„Die Angst sitzt tief“

Generalsekretär der Gossner Kirche zur Christenverfolgung in Indien

Wolf-Dieter Schmelter und Holger Teßnow dankten Cyril Lakra und Dolmetscherin Dr. Mini Linthe (von rechts) für den Bericht über die Vorgänge in Indien.


Kreis Lippe/Lage-Stapelage. „Die Angst der Christen vor fundamentalistischen Hindus in Orissa sitzt tief." Nach Einschätzung von Cyril Lakra, Generalsekretär der indischen ev.-luth. Gossner Kirche, ist die Rückkehr zu Normalität und Frieden in der ostindischen Region Orissa noch weit entfernt. Lakra sprach über die Christenverfolgungen in Indien bei einem Empfang der ev.-ref. Kirchengemeinde Stapelage-Müssen am Sonntag, 22. März.

Auf Einladung des Lippischen Freundeskreises der Gossner Mission berichtete Generalsekretär Lakra von brutalen Übergriffen von Hindu-Fundamentalisten gegen Christen im Bundesstaat Orissa. Dabei seien im August 2008 innerhalb weniger Tage 60 Christen getötet und 140 kirchliche Einrichtungen zerstört worden.

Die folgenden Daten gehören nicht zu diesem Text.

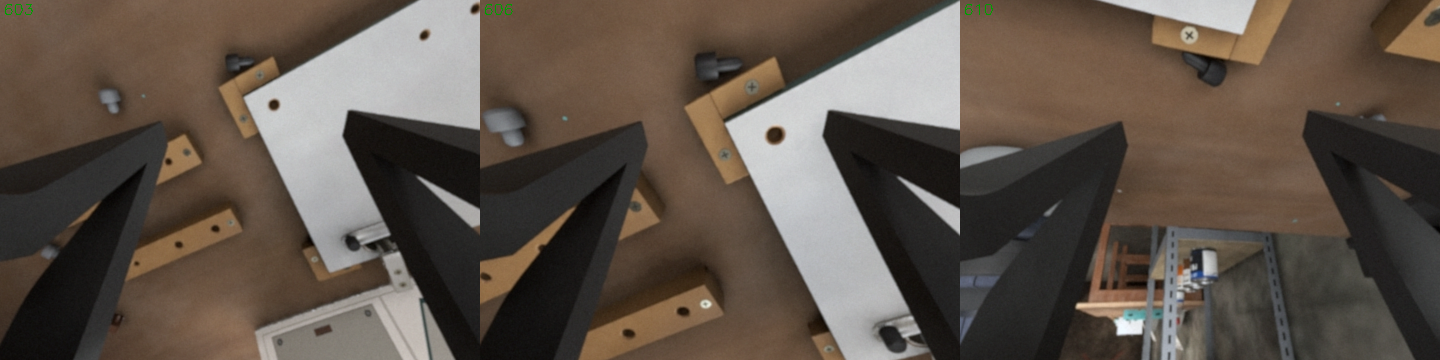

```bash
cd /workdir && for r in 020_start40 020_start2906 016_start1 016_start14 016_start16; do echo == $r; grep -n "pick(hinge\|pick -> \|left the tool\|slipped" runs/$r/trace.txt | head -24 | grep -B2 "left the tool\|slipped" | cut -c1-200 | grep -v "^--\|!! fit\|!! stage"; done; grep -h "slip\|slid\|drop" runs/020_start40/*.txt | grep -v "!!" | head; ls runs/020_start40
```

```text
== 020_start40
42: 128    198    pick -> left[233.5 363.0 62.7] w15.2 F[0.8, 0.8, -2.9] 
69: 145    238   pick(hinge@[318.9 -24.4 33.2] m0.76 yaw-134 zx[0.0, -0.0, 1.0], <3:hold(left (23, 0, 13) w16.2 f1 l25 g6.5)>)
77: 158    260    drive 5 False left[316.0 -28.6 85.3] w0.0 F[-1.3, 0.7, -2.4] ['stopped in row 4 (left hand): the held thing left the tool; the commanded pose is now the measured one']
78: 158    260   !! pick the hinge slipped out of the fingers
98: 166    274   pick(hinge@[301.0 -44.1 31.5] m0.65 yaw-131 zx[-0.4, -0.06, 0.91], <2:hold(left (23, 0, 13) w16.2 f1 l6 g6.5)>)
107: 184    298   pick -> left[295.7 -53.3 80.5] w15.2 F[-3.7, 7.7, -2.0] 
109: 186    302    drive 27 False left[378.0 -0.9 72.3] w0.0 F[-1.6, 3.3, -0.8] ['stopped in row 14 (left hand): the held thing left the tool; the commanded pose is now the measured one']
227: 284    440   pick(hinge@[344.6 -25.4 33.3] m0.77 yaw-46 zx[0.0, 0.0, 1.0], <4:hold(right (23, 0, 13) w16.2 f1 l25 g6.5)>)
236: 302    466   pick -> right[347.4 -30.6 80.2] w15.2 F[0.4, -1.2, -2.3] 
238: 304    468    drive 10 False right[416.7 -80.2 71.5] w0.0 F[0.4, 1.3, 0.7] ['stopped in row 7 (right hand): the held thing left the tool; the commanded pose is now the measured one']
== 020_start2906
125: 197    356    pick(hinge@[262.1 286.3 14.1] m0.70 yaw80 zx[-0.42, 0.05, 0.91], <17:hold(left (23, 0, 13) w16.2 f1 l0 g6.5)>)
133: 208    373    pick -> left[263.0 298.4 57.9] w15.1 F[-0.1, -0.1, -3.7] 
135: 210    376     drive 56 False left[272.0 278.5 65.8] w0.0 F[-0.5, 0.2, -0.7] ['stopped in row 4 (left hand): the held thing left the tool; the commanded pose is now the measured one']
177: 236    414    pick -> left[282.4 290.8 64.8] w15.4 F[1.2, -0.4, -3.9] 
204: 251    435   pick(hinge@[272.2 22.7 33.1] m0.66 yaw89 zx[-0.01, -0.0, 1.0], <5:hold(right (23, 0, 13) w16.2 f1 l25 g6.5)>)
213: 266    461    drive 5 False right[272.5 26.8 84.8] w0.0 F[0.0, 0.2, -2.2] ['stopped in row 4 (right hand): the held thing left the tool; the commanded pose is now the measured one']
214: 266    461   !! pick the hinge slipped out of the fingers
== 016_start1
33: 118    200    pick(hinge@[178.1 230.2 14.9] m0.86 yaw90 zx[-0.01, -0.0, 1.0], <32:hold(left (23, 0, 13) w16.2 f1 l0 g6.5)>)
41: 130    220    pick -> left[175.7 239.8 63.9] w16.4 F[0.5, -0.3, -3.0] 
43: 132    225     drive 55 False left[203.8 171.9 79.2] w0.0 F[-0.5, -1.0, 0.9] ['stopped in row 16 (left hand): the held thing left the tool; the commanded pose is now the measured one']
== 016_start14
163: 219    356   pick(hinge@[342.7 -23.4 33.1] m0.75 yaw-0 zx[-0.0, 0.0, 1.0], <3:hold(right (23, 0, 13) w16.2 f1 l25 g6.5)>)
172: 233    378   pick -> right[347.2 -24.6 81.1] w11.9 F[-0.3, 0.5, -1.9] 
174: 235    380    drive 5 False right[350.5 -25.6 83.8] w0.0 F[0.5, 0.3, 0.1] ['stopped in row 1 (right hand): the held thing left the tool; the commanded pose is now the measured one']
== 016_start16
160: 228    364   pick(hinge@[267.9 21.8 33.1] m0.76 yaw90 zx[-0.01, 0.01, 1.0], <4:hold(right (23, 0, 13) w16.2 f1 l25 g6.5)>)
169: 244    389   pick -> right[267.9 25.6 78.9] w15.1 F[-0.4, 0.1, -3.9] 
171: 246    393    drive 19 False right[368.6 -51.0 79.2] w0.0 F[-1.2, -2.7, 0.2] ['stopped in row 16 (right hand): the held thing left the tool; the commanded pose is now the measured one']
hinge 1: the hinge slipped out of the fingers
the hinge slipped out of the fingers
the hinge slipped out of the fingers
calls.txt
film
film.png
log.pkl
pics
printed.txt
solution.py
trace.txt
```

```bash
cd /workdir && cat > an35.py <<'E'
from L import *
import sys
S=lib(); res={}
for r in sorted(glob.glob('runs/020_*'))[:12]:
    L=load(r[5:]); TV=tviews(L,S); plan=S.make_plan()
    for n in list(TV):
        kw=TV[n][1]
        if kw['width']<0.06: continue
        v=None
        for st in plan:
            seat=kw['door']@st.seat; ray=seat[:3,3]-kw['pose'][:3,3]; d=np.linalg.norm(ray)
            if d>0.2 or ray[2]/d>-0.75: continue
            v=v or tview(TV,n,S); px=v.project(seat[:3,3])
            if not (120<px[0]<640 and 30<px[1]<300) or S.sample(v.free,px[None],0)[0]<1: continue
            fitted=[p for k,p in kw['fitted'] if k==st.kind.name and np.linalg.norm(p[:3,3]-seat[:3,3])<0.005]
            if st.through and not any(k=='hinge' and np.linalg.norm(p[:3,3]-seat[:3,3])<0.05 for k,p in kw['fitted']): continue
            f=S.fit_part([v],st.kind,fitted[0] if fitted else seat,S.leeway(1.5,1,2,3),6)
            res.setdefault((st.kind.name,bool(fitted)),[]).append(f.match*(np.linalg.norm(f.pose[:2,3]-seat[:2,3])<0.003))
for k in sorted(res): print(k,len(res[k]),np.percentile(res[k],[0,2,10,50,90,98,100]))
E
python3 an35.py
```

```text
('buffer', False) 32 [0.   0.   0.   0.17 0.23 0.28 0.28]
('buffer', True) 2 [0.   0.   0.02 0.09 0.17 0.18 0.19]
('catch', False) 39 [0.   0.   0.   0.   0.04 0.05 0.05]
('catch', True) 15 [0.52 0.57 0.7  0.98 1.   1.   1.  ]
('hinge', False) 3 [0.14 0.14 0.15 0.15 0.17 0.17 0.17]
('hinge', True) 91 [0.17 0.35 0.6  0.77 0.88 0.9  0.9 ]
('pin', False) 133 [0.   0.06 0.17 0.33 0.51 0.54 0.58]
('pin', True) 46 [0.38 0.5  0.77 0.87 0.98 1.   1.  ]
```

Mehr als 50.000 Christen seien vor der Gewalt zunächst in die Wälder, später in eilig eingerichtete Flüchtlingslager geflohen, nachdem die indische Zentralregierung zur Eindämmung der Gewalt 4000 Bundespolizisten in die Krisenregion entsandt hatte. Die lokale Polizei des Staates Orissa habe dem Aufruhr tatenlos zugeschaut.
Mehrere tausend Häuser von Christen seien innerhalb von vier Monaten in Orissa gezielt von extremistischen Hindus zerstört worden, nachdem am 23. August ein radikaler Hindu-Führer ermordet worden war. Hindu-Nationalisten hätten Christen für den Mord verantwortlich gemacht, während die Polizei mittlerweile festgestellt habe, dass die Bluttat nicht von Christen verübt worden sei.
Hintergrund der Angriffe gegen Christen sei der Versuch der Hindu-Nationalisten, Macht zu gewinnen über die Adivasi (indische Ureinwohner) und die Dalits (Kastenlose), beide die am meisten benachteiligten Mitglieder der indischen Gesellschaft. Wegen der Fürsorge christlicher Kirchen, darunter auch die Gossner Kirche, um diese Bevölkerungsschichten seien die Kirchen ins Fadenkreuz fundamentalistischer Gewalt geraten. Radikale Hindus würfen den Kirchen vor, dass sie das traditionelle Sozialgeflecht der indischen Gesellschaft, das Kastensystem, untergraben würden.
In Stapelage berichtete Cyril Lakra, dass mittlerweile viele der rund 50.000 Geflohenen versuchten, in ihre Dörfer zurückzukehren. Dort aber stelle man sie vor die Wahl, Hindus zu werden oder zu verschwinden. Er sei dankbar, so Lakra, dass es im an Orissa angrenzenden Nachbarstaat Jharkhand nicht zu Gewalttaten gekommen sei. Dort lebten die meisten der 500.000 Mitglieder der Gossner Kirche. Sowohl in Orissa wie in Jharkhand zeigten sich die Kirchen gegenüber den Hindu-Fundamentalisten jederzeit gesprächsbereit, um den Konflikt zu deeskalieren.
Pfarrer i.R. Wolf-Dieter Schmelter vom Lippischen Freundeskreis der Gossner Mission erläuterte den Besuchern des Empfangs, dass die Lippische Landeskirche der Gossner Kirche über die Gossner Mission, die sich seit mehr als 170 Jahren in Indien engagiert, partnerschaftlich verbunden ist. Er habe im Namen des Freundeskreises vor einigen Wochen allen lippischen Bundestagsabgeordneten einen Brief geschrieben, um sie auf die Lage der Christen in Indien aufmerksam zu machen. Druck von außen sei notwendig, um die indische Regierung dazu zu bewegen, entschieden gegen illegale Aktivitäten gegenüber Minderheiten vorzugehen.
Stapelages Gemeindepfarrer Holger Teßnow hatte vor dem Empfang im Gottesdienst zur Solidarität aller Christen ermutigt. In Deutschland sorge man sich um die christlichen Gemeinden in Indien. Gewalt müsse unterbunden werden. Verständigung sei das Gebot der Stunde.